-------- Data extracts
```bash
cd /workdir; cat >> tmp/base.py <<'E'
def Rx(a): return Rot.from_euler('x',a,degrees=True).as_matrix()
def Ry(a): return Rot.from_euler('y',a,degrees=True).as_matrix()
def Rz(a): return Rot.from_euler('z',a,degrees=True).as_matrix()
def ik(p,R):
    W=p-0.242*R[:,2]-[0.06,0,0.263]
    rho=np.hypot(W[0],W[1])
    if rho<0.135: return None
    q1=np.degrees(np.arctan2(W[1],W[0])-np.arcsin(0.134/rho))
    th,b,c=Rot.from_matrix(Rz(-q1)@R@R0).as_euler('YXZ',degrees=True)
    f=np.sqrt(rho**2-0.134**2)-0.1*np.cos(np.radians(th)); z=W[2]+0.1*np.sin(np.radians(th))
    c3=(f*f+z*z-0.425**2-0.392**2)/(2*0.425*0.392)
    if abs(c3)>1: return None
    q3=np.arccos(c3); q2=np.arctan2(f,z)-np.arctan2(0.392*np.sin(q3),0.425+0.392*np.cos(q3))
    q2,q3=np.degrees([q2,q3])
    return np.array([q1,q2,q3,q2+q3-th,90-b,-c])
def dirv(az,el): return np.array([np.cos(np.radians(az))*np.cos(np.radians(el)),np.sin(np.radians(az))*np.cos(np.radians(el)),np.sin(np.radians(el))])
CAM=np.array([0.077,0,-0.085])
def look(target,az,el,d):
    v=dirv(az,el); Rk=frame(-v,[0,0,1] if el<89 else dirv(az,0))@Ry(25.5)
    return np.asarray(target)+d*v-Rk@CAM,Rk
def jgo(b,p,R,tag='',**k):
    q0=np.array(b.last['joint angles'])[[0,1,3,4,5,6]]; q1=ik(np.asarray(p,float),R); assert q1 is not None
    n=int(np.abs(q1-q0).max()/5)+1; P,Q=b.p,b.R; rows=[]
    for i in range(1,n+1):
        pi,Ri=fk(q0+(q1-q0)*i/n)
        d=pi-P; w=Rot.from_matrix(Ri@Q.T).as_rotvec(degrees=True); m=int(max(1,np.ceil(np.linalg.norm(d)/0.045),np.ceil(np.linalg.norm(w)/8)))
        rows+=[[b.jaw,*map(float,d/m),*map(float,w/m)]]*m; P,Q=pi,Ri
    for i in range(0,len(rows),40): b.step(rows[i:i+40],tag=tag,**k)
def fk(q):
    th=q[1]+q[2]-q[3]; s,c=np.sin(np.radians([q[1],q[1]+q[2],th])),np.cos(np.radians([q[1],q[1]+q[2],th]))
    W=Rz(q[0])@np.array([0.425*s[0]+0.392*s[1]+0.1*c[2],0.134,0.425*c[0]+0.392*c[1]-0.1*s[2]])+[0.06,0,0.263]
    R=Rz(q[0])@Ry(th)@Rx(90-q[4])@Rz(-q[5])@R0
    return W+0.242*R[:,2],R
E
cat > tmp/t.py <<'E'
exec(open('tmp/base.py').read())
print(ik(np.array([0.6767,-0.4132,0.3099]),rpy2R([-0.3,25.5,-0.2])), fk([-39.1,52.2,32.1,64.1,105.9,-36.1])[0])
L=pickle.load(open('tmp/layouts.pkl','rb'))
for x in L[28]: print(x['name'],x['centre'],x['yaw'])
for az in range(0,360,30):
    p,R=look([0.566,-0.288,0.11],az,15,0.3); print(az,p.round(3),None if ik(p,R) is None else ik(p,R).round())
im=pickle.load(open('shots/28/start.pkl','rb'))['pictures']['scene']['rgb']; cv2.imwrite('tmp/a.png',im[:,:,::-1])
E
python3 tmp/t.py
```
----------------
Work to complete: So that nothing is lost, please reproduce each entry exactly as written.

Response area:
```bash
cd /workdir; cat >> tmp/base.py <<'E'
def Rx(a): return Rot.from_euler('x',a,degrees=True).as_matrix()
def Ry(a): return Rot.from_euler('y',a,degrees=True).as_matrix()
def Rz(a): return Rot.from_euler('z',a,degrees=True).as_matrix()
def ik(p,R):
    W=p-0.242*R[:,2]-[0.06,0,0.263]
    rho=np.hypot(W[0],W[1])
    if rho<0.135: return None
    q1=np.degrees(np.arctan2(W[1],W[0])-np.arcsin(0.134/rho))
    th,b,c=Rot.from_matrix(Rz(-q1)@R@R0).as_euler('YXZ',degrees=True)
    f=np.sqrt(rho**2-0.134**2)-0.1*np.cos(np.radians(th)); z=W[2]+0.1*np.sin(np.radians(th))
    c3=(f*f+z*z-0.425**2-0.392**2)/(2*0.425*0.392)
    if abs(c3)>1: return None
    q3=np.arccos(c3); q2=np.arctan2(f,z)-np.arctan2(0.392*np.sin(q3),0.425+0.392*np.cos(q3))
    q2,q3=np.degrees([q2,q3])
    return np.array([q1,q2,q3,q2+q3-th,90-b,-c])
def dirv(az,el): return np.array([np.cos(np.radians(az))*np.cos(np.radians(el)),np.sin(np.radians(az))*np.cos(np.radians(el)),np.sin(np.radians(el))])
CAM=np.array([0.077,0,-0.085])
def look(target,az,el,d):
    v=dirv(az,el); Rk=frame(-v,[0,0,1] if el<89 else dirv(az,0))@Ry(25.5)
    return np.asarray(target)+d*v-Rk@CAM,Rk
def jgo(b,p,R,tag='',**k):
    q0=np.array(b.last['joint angles'])[[0,1,3,4,5,6]]; q1=ik(np.asarray(p,float),R); assert q1 is not None
    n=int(np.abs(q1-q0).max()/5)+1; P,Q=b.p,b.R; rows=[]
    for i in range(1,n+1):
        pi,Ri=fk(q0+(q1-q0)*i/n)
        d=pi-P; w=Rot.from_matrix(Ri@Q.T).as_rotvec(degrees=True); m=int(max(1,np.ceil(np.linalg.norm(d)/0.045),np.ceil(np.linalg.norm(w)/8)))
        rows+=[[b.jaw,*map(float,d/m),*map(float,w/m)]]*m; P,Q=pi,Ri
    for i in range(0,len(rows),40): b.step(rows[i:i+40],tag=tag,**k)
def fk(q):
    th=q[1]+q[2]-q[3]; s,c=np.sin(np.radians([q[1],q[1]+q[2],th])),np.cos(np.radians([q[1],q[1]+q[2],th]))
    W=Rz(q[0])@np.array([0.425*s[0]+0.392*s[1]+0.1*c[2],0.134,0.425*c[0]+0.392*c[1]-0.1*s[2]])+[0.06,0,0.263]
    R=Rz(q[0])@Ry(th)@Rx(90-q[4])@Rz(-q[5])@R0
    return W+0.242*R[:,2],R
E
cat > tmp/t.py <<'E'
exec(open('tmp/base.py').read())
print(ik(np.array([0.6767,-0.4132,0.3099]),rpy2R([-0.3,25.5,-0.2])), fk([-39.1,52.2,32.1,64.1,105.9,-36.1])[0])
L=pickle.load(open('tmp/layouts.pkl','rb'))
for x in L[28]: print(x['name'],x['centre'],x['yaw'])
for az in range(0,360,30):
    p,R=look([0.566,-0.288,0.11],az,15,0.3); print(az,p.round(3),None if ik(p,R) is None else ik(p,R).round())
im=pickle.load(open('shots/28/start.pkl','rb'))['pictures']['scene']['rgb']; cv2.imwrite('tmp/a.png',im[:,:,::-1])
E
python3 tmp/t.py
```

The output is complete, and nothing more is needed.